American Nuclear Society
Home

Home / Publications / Journals / Nuclear Science and Engineering / Volume 200 / Number 8

Enhancing Nuclear Fuel Cladding Performance: Optimizing SMAT Duration for Superior Hardness, Wear, and Corrosion Resistance in Zr-1%Nb Alloy

Meysam Karimi, Behrooz Shayegh Boroujeny, Hadi Adelkhani, Seyed Masoud Araghchi

Nuclear Science and Engineering / Volume 200 / Number 8 / August 2026 / Pages 1911-1923

Research Article / dx.doi.org/10.1080/00295639.2025.2551472

Received:May 18, 2025
Accepted:August 14, 2025
Published:June 24, 2026

Zirconium alloys are vital for nuclear fuel cladding.
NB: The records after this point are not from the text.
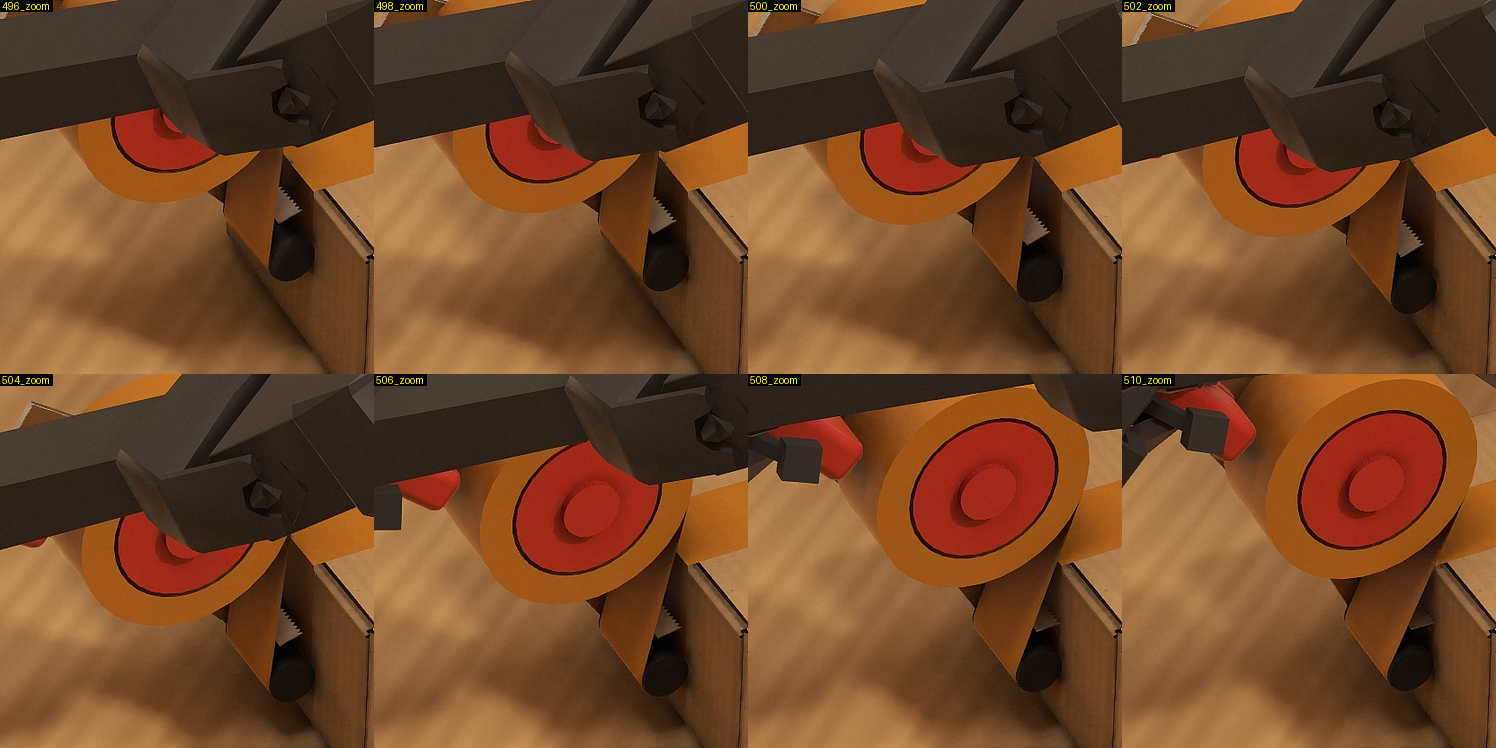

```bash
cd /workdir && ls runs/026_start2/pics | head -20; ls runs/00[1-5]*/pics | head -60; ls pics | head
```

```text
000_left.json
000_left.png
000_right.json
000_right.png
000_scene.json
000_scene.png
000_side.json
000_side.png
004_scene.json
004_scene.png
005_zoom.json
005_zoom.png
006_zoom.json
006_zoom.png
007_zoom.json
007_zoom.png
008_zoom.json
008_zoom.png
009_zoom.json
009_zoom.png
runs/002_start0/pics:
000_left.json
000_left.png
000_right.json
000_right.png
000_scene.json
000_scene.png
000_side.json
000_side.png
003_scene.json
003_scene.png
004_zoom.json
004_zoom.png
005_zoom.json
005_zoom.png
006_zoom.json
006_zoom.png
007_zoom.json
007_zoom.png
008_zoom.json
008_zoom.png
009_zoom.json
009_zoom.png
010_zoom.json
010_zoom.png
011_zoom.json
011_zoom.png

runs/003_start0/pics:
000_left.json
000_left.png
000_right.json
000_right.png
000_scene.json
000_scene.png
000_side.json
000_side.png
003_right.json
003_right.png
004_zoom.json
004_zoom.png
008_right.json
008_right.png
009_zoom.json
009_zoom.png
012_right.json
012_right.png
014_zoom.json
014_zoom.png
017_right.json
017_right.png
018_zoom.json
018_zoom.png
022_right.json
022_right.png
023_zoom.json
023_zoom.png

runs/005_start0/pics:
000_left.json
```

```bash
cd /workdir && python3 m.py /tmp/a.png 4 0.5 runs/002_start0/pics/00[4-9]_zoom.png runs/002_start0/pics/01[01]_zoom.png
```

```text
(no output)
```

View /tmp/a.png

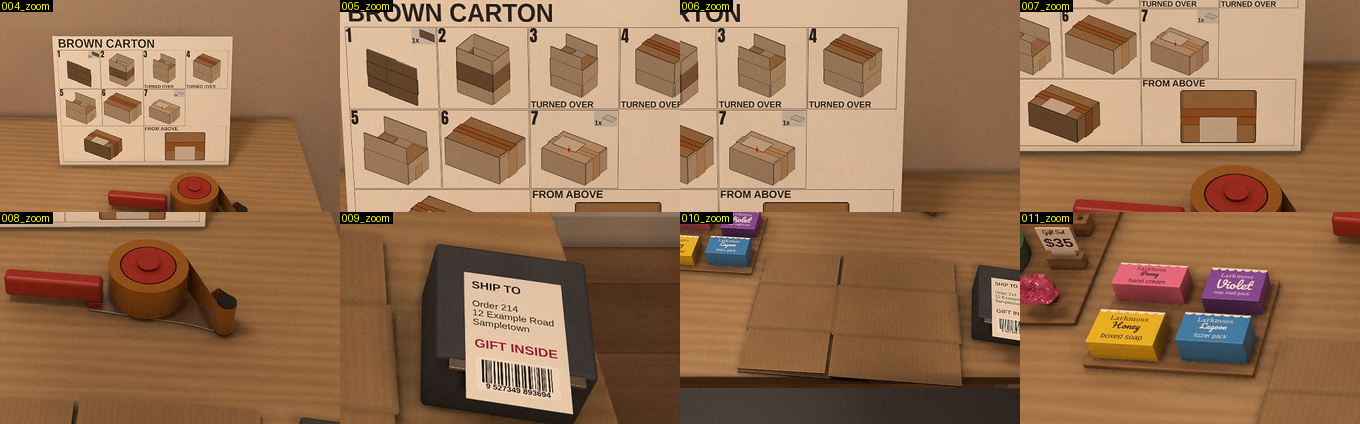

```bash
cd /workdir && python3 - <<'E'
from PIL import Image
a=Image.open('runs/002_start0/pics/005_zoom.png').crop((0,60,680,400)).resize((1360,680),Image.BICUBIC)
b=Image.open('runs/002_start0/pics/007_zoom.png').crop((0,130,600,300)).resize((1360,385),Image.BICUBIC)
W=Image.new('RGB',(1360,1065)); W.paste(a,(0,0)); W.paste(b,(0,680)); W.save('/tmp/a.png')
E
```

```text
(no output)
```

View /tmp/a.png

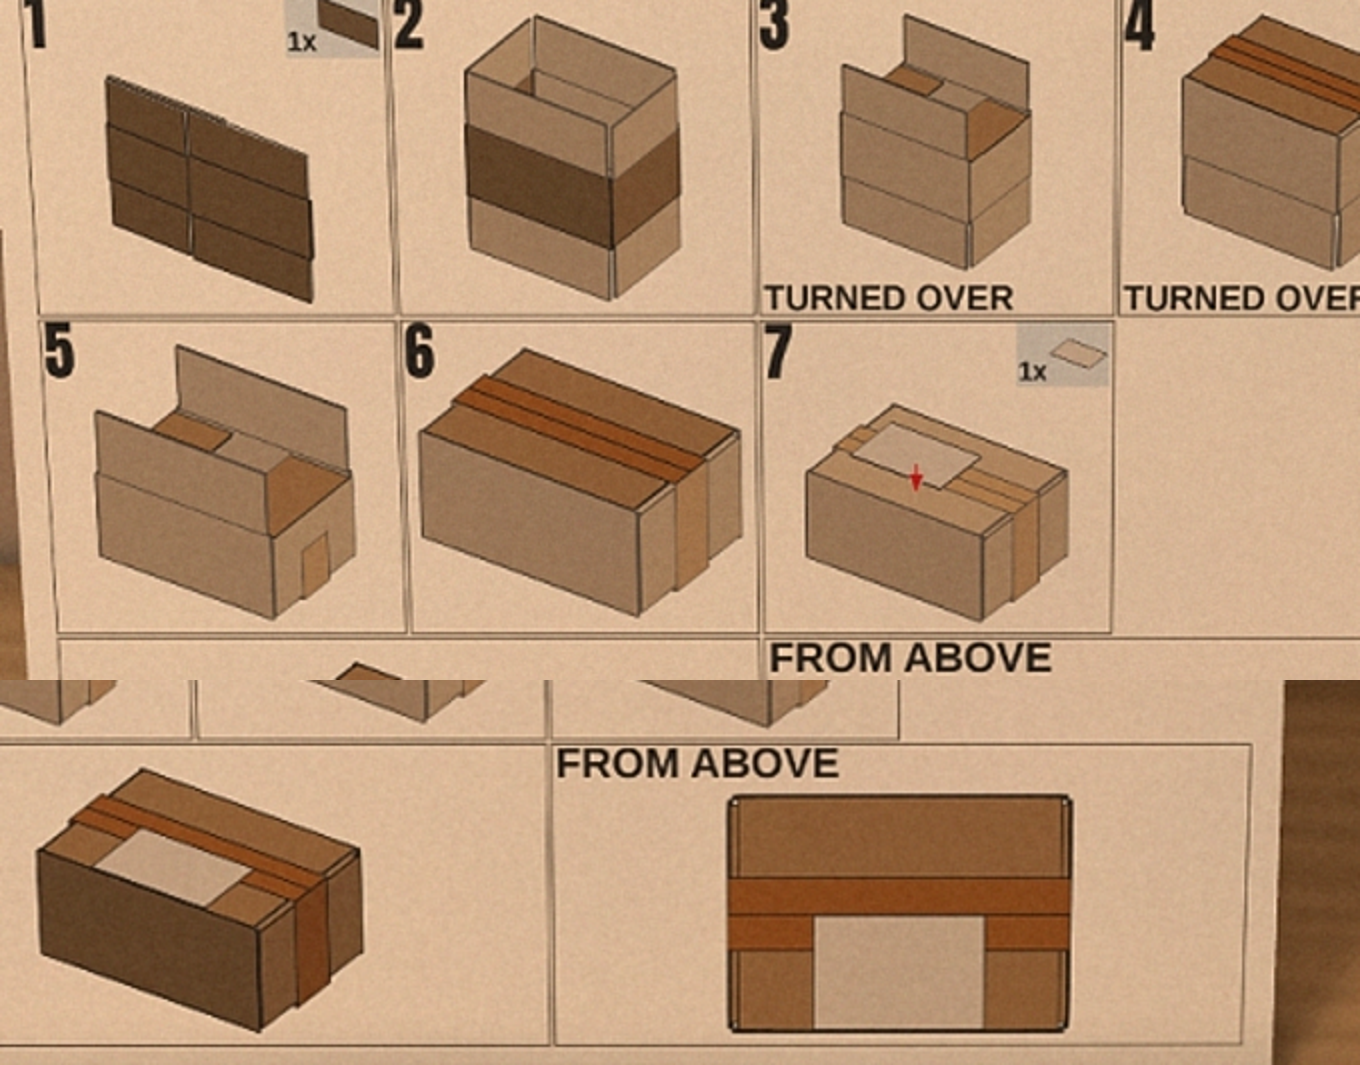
Surface mechanical attrition treatment (SMAT) improves mechanical properties, with treatment duration playing a crucial role in grain refinement and corrosion resistance. This study examines SMAT’s impact on Zr-1%Nb alloy microstructure, hardness, and wear resistance. Samples were treated for 4, 8, and 12 min and compared to untreated ones. X-ray diffraction analysis revealed grain size reduction from 1.8 µm (untreated) to 0.76 µm (4 min), 0.43 µm (8 min), and 0.21 µm (12 min). SMAT also induced compressive residual stresses of 167 MPa (4 min), 186 MPa (8 min), and 225 MPa (12 min). Hardness increased from 220 Hv0.1 (untreated) to 282 Hv0.1 (12 min). However, surface roughness rose from 0.064  to 0.579 µm after 12 min. Corrosion resistance improved, especially with a passive coating, reducing corrosion rates. In conclusion, SMAT enhances Zr-1%Nb alloy properties—refining microstructure, increasing hardness, improving wear and corrosion resistance—despite higher surface roughness.